148. Cassandra at the Wedding by Dorothy Baker in Backlisted Book Club (March 2022)

Reviews

40 reviews
“So go, girl. We should have been one person all along, not two.”

Cassandra at the Wedding was Dorothy Baker’s final novel – published in 1962 – it is a story far darkly, comic than the deceptively cosy title might lead one to expect. I actually have Young Man with a Horn tbr too – which was Bakers first novel. I wondered whether I should have started with that novel – but something about this appealed far more – it is one I have heard only good things about. The narrative show more voice is unforgettable – a character that is at once sympathetic and disturbing – Cassandra Edwards is the first person narrator of two of the three sections of the novel – the middle section being narrated by her sister Judith. Right from the beginning there is something in Cassandra’s tone that alerts us to trouble ahead.

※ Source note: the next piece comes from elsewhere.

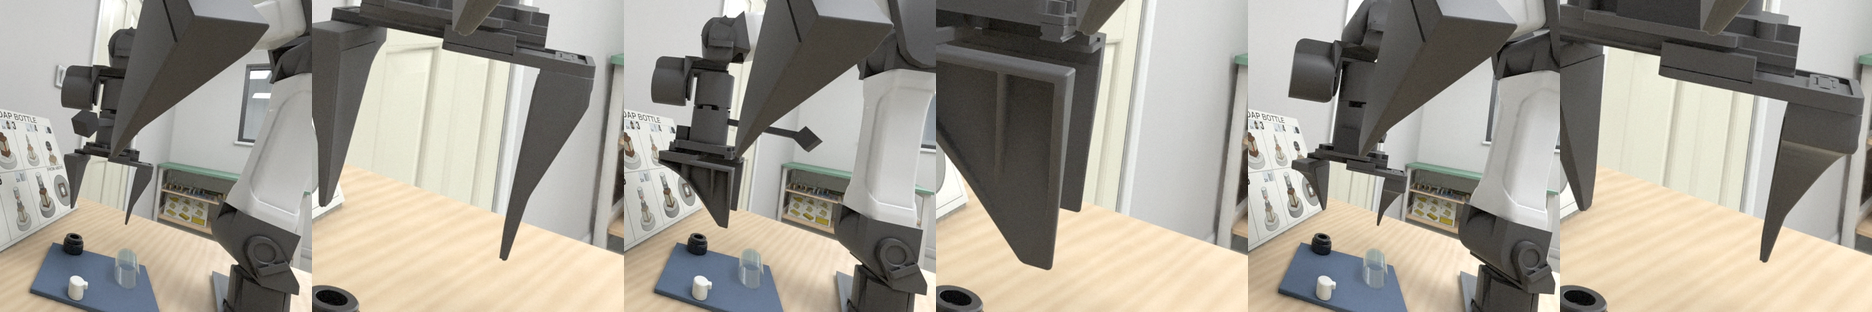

“ I think all the time I was sizing up the bridge that the strong possibility was I’d go home, attend my sister’s wedding as invited, help hook-and-zip her into whatever she wore, take over the bouquet while she received the ring, through the nose or on the finger, wherever she chose to receive it, and hold my peace when it became a question of speaking now or forever holding it. I’d go, in all likelihood, and do everything an only attendant is expected to do. I’d probably dance attendance.
I didn’t even know who the groom was beyond that he was a graduate medical student she met in New York, and his name was Lynch, or maybe even Finch. Yes. Finch. John Thomas Finch. Where’d she meet him – Birdland?”

Cassandra is an identical twin; eleven minutes older than her sister Judith. On a hot day in June – the longest day in fact – she shuts up her apartment in Berkeley, California and sets off for her family’s ranch. Her sister Judith is getting married, and Cassandra’s attendance is required. Tidying away her thesis and covering up the piano she shared with her sister while they still lived together – Cassandra gets into the Riley that was once her mother’s for the five hour drive to the wedding she has no wish to go to. In the back is a dress she bought on her grandmother’s account to wear at the wedding Cassandra doesn’t believe should be taking place. The sisters have always been close – barely spending time apart – they had originally shared the apartment in Berkeley – until Judith suddenly decided to move to New York. In the apartment the Bösendorfer piano stands as a symbol of their tie to each other.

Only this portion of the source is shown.